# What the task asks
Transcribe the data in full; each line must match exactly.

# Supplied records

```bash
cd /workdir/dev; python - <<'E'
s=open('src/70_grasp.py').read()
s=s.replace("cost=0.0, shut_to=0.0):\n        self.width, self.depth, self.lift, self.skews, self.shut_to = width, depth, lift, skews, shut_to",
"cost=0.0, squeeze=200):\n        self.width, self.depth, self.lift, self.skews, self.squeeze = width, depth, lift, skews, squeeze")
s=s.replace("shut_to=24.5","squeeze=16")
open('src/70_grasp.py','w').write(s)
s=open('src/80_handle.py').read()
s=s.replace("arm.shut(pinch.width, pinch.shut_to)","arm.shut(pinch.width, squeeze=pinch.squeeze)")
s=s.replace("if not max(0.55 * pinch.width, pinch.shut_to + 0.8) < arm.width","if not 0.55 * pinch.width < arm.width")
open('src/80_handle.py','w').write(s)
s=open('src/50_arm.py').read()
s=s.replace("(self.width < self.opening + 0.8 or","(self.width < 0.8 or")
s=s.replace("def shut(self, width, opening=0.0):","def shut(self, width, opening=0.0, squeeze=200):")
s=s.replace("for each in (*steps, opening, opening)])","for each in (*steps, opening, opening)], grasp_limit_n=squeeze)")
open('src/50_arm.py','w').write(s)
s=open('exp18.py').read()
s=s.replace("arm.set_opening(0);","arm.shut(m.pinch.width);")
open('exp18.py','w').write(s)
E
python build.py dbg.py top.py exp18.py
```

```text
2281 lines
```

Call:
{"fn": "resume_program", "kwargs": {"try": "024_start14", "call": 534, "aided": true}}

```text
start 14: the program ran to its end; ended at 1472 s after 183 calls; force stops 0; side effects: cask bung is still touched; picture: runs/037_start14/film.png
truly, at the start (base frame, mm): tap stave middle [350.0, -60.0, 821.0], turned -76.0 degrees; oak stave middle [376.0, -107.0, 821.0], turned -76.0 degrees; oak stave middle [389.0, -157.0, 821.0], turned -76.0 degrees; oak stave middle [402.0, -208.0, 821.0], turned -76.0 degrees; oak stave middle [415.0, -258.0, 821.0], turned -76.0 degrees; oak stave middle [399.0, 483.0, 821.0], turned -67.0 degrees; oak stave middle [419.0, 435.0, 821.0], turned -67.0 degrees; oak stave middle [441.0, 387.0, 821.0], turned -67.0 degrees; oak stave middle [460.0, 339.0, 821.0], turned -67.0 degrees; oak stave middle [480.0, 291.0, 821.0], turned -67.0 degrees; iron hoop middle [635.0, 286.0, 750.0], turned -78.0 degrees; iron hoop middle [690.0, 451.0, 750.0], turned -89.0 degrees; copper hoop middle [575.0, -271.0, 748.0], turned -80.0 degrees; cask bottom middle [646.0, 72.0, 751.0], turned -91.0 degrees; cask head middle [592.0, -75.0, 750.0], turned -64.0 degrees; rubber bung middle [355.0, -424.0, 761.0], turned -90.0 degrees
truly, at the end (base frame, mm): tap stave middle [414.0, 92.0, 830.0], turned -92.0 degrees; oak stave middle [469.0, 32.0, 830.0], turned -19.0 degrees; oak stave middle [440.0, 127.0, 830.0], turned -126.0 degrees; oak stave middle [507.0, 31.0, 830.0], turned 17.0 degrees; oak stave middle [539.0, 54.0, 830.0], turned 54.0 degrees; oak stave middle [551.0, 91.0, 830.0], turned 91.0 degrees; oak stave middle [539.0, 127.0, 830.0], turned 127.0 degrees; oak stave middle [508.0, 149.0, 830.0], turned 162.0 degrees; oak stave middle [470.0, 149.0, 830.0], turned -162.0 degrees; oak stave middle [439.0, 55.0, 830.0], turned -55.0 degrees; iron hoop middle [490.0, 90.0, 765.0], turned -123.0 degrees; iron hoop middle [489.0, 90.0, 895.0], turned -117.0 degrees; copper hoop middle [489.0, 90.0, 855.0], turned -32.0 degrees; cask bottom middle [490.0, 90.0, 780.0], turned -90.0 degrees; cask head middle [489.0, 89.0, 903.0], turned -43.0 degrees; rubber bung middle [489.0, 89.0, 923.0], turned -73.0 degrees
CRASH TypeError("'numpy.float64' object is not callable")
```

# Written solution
```bash
cd /workdir/dev; python - <<'E'
s=open('src/70_grasp.py').read()
s=s.replace("cost=0.0, shut_to=0.0):\n        self.width, self.depth, self.lift, self.skews, self.shut_to = width, depth, lift, skews, shut_to",
"cost=0.0, squeeze=200):\n        self.width, self.depth, self.lift, self.skews, self.squeeze = width, depth, lift, skews, squeeze")
s=s.replace("shut_to=24.5","squeeze=16")
open('src/70_grasp.py','w').write(s)
s=open('src/80_handle.py').read()
s=s.replace("arm.shut(pinch.width, pinch.shut_to)","arm.shut(pinch.width, squeeze=pinch.squeeze)")
s=s.replace("if not max(0.55 * pinch.width, pinch.shut_to + 0.8) < arm.width","if not 0.55 * pinch.width < arm.width")
open('src/80_handle.py','w').write(s)
s=open('src/50_arm.py').read()
s=s.replace("(self.width < self.opening + 0.8 or","(self.width < 0.8 or")
s=s.replace("def shut(self, width, opening=0.0):","def shut(self, width, opening=0.0, squeeze=200):")
s=s.replace("for each in (*steps, opening, opening)])","for each in (*steps, opening, opening)], grasp_limit_n=squeeze)")
open('src/50_arm.py','w').write(s)
s=open('exp18.py').read()
s=s.replace("arm.set_opening(0);","arm.shut(m.pinch.width);")
open('exp18.py','w').write(s)
E
python build.py dbg.py top.py exp18.py
```

```text
2281 lines
```

Call:
{"fn": "resume_program", "kwargs": {"try": "024_start14", "call": 534, "aided": true}}

```text
start 14: the program ran to its end; ended at 1472 s after 183 calls; force stops 0; side effects: cask bung is still touched; picture: runs/037_start14/film.png
truly, at the start (base frame, mm): tap stave middle [350.0, -60.0, 821.0], turned -76.0 degrees; oak stave middle [376.0, -107.0, 821.0], turned -76.0 degrees; oak stave middle [389.0, -157.0, 821.0], turned -76.0 degrees; oak stave middle [402.0, -208.0, 821.0], turned -76.0 degrees; oak stave middle [415.0, -258.0, 821.0], turned -76.0 degrees; oak stave middle [399.0, 483.0, 821.0], turned -67.0 degrees; oak stave middle [419.0, 435.0, 821.0], turned -67.0 degrees; oak stave middle [441.0, 387.0, 821.0], turned -67.0 degrees; oak stave middle [460.0, 339.0, 821.0], turned -67.0 degrees; oak stave middle [480.0, 291.0, 821.0], turned -67.0 degrees; iron hoop middle [635.0, 286.0, 750.0], turned -78.0 degrees; iron hoop middle [690.0, 451.0, 750.0], turned -89.0 degrees; copper hoop middle [575.0, -271.0, 748.0], turned -80.0 degrees; cask bottom middle [646.0, 72.0, 751.0], turned -91.0 degrees; cask head middle [592.0, -75.0, 750.0], turned -64.0 degrees; rubber bung middle [355.0, -424.0, 761.0], turned -90.0 degrees
truly, at the end (base frame, mm): tap stave middle [414.0, 92.0, 830.0], turned -92.0 degrees; oak stave middle [469.0, 32.0, 830.0], turned -19.0 degrees; oak stave middle [440.0, 127.0, 830.0], turned -126.0 degrees; oak stave middle [507.0, 31.0, 830.0], turned 17.0 degrees; oak stave middle [539.0, 54.0, 830.0], turned 54.0 degrees; oak stave middle [551.0, 91.0, 830.0], turned 91.0 degrees; oak stave middle [539.0, 127.0, 830.0], turned 127.0 degrees; oak stave middle [508.0, 149.0, 830.0], turned 162.0 degrees; oak stave middle [470.0, 149.0, 830.0], turned -162.0 degrees; oak stave middle [439.0, 55.0, 830.0], turned -55.0 degrees; iron hoop middle [490.0, 90.0, 765.0], turned -123.0 degrees; iron hoop middle [489.0, 90.0, 895.0], turned -117.0 degrees; copper hoop middle [489.0, 90.0, 855.0], turned -32.0 degrees; cask bottom middle [490.0, 90.0, 780.0], turned -90.0 degrees; cask head middle [489.0, 89.0, 903.0], turned -43.0 degrees; rubber bung middle [489.0, 89.0, 923.0], turned -73.0 degrees
CRASH TypeError("'numpy.float64' object is not callable")
```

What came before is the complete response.